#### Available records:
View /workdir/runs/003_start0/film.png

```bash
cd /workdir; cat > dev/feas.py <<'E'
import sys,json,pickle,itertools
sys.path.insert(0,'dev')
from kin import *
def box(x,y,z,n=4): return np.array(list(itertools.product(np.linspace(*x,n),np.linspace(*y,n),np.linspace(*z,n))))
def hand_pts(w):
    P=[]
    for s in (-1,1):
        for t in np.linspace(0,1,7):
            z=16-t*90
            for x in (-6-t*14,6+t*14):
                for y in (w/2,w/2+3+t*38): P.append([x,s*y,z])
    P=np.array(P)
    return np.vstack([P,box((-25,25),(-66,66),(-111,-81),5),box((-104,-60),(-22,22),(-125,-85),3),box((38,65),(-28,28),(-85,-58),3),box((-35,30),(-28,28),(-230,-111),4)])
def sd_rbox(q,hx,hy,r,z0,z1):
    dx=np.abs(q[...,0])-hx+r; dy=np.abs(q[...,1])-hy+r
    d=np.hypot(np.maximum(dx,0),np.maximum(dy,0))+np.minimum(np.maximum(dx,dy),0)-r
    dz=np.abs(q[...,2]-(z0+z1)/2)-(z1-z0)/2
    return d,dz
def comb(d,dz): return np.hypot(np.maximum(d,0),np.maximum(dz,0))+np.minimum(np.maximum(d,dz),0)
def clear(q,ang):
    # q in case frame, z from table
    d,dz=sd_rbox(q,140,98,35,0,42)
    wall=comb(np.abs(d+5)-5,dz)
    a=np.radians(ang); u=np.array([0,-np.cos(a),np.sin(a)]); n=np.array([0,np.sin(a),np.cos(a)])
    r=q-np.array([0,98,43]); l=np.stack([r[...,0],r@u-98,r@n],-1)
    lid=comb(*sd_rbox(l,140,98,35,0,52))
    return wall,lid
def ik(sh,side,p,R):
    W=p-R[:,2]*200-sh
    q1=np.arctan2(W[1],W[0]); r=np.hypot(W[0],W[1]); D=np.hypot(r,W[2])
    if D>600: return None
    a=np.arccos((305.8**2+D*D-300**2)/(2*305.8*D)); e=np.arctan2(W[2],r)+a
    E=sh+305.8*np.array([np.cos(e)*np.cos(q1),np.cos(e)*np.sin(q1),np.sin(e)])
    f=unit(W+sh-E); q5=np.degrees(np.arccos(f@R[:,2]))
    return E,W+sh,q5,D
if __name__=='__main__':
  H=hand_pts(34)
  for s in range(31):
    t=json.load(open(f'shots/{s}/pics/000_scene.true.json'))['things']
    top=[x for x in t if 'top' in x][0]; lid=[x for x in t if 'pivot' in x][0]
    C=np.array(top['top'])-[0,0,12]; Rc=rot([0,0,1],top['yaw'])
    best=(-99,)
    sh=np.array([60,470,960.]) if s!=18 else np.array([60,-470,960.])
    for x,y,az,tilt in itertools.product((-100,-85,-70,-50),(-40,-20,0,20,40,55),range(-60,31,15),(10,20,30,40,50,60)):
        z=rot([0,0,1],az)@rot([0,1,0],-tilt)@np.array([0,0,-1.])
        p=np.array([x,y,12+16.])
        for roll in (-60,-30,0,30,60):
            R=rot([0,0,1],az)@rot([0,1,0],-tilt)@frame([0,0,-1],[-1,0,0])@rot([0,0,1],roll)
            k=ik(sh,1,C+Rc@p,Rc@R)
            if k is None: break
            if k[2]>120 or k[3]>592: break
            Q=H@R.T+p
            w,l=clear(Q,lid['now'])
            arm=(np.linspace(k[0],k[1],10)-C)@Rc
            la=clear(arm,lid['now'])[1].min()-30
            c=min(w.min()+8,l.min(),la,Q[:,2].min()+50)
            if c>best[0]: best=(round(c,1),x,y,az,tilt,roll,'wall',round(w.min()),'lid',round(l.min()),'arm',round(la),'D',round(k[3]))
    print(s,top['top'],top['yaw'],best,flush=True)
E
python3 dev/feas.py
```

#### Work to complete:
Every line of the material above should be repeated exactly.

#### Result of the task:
View /workdir/runs/003_start0/film.png

```bash
cd /workdir; cat > dev/feas.py <<'E'
import sys,json,pickle,itertools
sys.path.insert(0,'dev')
from kin import *
def box(x,y,z,n=4): return np.array(list(itertools.product(np.linspace(*x,n),np.linspace(*y,n),np.linspace(*z,n))))
def hand_pts(w):
    P=[]
    for s in (-1,1):
        for t in np.linspace(0,1,7):
            z=16-t*90
            for x in (-6-t*14,6+t*14):
                for y in (w/2,w/2+3+t*38): P.append([x,s*y,z])
    P=np.array(P)
    return np.vstack([P,box((-25,25),(-66,66),(-111,-81),5),box((-104,-60),(-22,22),(-125,-85),3),box((38,65),(-28,28),(-85,-58),3),box((-35,30),(-28,28),(-230,-111),4)])
def sd_rbox(q,hx,hy,r,z0,z1):
    dx=np.abs(q[...,0])-hx+r; dy=np.abs(q[...,1])-hy+r
    d=np.hypot(np.maximum(dx,0),np.maximum(dy,0))+np.minimum(np.maximum(dx,dy),0)-r
    dz=np.abs(q[...,2]-(z0+z1)/2)-(z1-z0)/2
    return d,dz
def comb(d,dz): return np.hypot(np.maximum(d,0),np.maximum(dz,0))+np.minimum(np.maximum(d,dz),0)
def clear(q,ang):
    # q in case frame, z from table
    d,dz=sd_rbox(q,140,98,35,0,42)
    wall=comb(np.abs(d+5)-5,dz)
    a=np.radians(ang); u=np.array([0,-np.cos(a),np.sin(a)]); n=np.array([0,np.sin(a),np.cos(a)])
    r=q-np.array([0,98,43]); l=np.stack([r[...,0],r@u-98,r@n],-1)
    lid=comb(*sd_rbox(l,140,98,35,0,52))
    return wall,lid
def ik(sh,side,p,R):
    W=p-R[:,2]*200-sh
    q1=np.arctan2(W[1],W[0]); r=np.hypot(W[0],W[1]); D=np.hypot(r,W[2])
    if D>600: return None
    a=np.arccos((305.8**2+D*D-300**2)/(2*305.8*D)); e=np.arctan2(W[2],r)+a
    E=sh+305.8*np.array([np.cos(e)*np.cos(q1),np.cos(e)*np.sin(q1),np.sin(e)])
    f=unit(W+sh-E); q5=np.degrees(np.arccos(f@R[:,2]))
    return E,W+sh,q5,D
if __name__=='__main__':
  H=hand_pts(34)
  for s in range(31):
    t=json.load(open(f'shots/{s}/pics/000_scene.true.json'))['things']
    top=[x for x in t if 'top' in x][0]; lid=[x for x in t if 'pivot' in x][0]
    C=np.array(top['top'])-[0,0,12]; Rc=rot([0,0,1],top['yaw'])
    best=(-99,)
    sh=np.array([60,470,960.]) if s!=18 else np.array([60,-470,960.])
    for x,y,az,tilt in itertools.product((-100,-85,-70,-50),(-40,-20,0,20,40,55),range(-60,31,15),(10,20,30,40,50,60)):
        z=rot([0,0,1],az)@rot([0,1,0],-tilt)@np.array([0,0,-1.])
        p=np.array([x,y,12+16.])
        for roll in (-60,-30,0,30,60):
            R=rot([0,0,1],az)@rot([0,1,0],-tilt)@frame([0,0,-1],[-1,0,0])@rot([0,0,1],roll)
            k=ik(sh,1,C+Rc@p,Rc@R)
            if k is None: break
            if k[2]>120 or k[3]>592: break
            Q=H@R.T+p
            w,l=clear(Q,lid['now'])
            arm=(np.linspace(k[0],k[1],10)-C)@Rc
            la=clear(arm,lid['now'])[1].min()-30
            c=min(w.min()+8,l.min(),la,Q[:,2].min()+50)
            if c>best[0]: best=(round(c,1),x,y,az,tilt,roll,'wall',round(w.min()),'lid',round(l.min()),'arm',round(la),'D',round(k[3]))
    print(s,top['top'],top['yaw'],best,flush=True)
E
python3 dev/feas.py
```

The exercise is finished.